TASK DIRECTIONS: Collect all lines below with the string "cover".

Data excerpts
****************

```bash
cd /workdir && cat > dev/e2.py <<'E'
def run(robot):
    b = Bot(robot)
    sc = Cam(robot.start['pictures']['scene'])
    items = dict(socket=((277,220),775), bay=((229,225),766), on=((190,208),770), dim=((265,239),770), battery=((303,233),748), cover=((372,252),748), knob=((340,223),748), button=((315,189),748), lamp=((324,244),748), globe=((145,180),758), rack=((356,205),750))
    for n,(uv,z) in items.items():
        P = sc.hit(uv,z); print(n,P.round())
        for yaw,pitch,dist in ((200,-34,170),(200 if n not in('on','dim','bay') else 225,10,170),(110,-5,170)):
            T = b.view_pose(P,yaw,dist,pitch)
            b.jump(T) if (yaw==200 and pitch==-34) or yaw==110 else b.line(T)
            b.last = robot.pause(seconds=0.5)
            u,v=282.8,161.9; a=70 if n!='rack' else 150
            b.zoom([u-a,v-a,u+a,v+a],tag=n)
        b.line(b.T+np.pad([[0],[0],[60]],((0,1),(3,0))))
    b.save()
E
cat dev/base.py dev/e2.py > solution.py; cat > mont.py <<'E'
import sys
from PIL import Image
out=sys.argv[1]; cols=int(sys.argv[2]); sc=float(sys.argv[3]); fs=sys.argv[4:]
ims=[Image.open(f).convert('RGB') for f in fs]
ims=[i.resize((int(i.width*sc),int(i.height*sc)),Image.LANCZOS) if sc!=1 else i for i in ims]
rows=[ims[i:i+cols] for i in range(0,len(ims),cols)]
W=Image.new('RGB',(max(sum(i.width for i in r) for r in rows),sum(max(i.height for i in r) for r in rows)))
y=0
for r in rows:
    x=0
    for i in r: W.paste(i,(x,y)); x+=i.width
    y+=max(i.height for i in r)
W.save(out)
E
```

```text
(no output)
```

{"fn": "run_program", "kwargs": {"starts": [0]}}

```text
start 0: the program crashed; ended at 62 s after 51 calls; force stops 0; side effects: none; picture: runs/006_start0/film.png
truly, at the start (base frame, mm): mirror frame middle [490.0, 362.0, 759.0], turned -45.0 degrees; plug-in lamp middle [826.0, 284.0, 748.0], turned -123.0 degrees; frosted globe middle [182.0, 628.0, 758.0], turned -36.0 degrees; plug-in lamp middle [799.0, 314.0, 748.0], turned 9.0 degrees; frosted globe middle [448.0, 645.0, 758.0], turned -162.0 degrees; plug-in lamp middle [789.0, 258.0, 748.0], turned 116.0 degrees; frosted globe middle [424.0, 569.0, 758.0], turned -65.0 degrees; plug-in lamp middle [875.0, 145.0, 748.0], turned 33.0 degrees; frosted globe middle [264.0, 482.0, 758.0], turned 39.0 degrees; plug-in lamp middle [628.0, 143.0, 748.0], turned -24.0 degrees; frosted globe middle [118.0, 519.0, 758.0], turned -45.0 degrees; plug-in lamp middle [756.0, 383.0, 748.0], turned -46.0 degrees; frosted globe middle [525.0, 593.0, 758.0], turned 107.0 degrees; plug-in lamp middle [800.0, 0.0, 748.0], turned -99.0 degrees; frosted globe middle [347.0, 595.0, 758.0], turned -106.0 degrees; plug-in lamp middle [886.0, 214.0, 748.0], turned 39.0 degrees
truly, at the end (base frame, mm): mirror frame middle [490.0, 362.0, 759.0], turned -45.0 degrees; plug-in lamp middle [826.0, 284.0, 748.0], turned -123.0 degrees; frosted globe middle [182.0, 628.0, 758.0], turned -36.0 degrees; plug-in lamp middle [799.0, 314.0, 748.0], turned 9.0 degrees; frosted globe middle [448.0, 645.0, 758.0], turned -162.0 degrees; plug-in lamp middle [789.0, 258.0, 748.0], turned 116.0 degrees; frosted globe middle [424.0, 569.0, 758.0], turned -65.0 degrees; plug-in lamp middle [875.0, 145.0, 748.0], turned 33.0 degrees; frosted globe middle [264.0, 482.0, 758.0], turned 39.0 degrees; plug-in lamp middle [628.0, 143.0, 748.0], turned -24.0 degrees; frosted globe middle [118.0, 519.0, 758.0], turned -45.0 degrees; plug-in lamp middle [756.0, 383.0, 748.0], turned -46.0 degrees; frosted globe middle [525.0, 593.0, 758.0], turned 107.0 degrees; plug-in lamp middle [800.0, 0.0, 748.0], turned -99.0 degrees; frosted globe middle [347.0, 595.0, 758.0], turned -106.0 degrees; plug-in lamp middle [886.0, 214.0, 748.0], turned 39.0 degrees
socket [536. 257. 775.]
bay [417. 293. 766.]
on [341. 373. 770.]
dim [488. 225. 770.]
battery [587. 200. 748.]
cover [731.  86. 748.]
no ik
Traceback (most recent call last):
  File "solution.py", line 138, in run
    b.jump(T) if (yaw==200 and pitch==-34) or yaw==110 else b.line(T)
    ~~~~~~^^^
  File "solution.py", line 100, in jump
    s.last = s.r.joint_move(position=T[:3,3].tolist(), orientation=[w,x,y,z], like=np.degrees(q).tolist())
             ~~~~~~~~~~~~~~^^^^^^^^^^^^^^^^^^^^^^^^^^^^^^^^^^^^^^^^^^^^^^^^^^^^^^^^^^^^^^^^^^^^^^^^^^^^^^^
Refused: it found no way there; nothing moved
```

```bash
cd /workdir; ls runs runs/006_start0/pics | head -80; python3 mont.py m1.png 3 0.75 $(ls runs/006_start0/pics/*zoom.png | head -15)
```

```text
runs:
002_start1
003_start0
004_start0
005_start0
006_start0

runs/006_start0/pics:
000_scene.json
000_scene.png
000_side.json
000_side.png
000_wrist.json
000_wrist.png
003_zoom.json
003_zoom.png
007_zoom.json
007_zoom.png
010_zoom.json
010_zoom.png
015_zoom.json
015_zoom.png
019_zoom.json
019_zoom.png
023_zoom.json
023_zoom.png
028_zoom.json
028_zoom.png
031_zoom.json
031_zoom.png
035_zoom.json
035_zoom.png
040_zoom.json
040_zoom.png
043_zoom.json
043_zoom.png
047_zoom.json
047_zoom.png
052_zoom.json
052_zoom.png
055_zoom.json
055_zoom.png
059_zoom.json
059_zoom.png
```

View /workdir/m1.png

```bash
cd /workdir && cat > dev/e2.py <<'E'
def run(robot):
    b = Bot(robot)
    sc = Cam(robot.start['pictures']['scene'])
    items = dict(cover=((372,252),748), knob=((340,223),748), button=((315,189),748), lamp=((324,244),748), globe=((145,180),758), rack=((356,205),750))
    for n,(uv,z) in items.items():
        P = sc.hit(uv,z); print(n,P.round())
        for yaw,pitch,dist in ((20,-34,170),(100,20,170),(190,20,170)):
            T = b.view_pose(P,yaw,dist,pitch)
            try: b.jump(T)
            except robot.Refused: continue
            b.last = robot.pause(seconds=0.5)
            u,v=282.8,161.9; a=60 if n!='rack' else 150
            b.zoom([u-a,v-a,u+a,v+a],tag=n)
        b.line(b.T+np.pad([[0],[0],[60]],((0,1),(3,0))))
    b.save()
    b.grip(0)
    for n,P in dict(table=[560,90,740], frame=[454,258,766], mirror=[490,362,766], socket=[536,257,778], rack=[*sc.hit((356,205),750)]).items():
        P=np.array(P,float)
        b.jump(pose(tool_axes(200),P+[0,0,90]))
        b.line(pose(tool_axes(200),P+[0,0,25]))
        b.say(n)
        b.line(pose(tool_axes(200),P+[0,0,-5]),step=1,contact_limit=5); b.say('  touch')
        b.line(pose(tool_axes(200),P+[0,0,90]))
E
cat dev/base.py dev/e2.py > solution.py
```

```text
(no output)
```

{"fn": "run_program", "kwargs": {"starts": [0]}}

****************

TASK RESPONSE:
    items = dict(socket=((277,220),775), bay=((229,225),766), on=((190,208),770), dim=((265,239),770), battery=((303,233),748), cover=((372,252),748), knob=((340,223),748), button=((315,189),748), lamp=((324,244),748), globe=((145,180),758), rack=((356,205),750))
cover [731.  86. 748.]
    items = dict(cover=((372,252),748), knob=((340,223),748), button=((315,189),748), lamp=((324,244),748), globe=((145,180),758), rack=((356,205),750))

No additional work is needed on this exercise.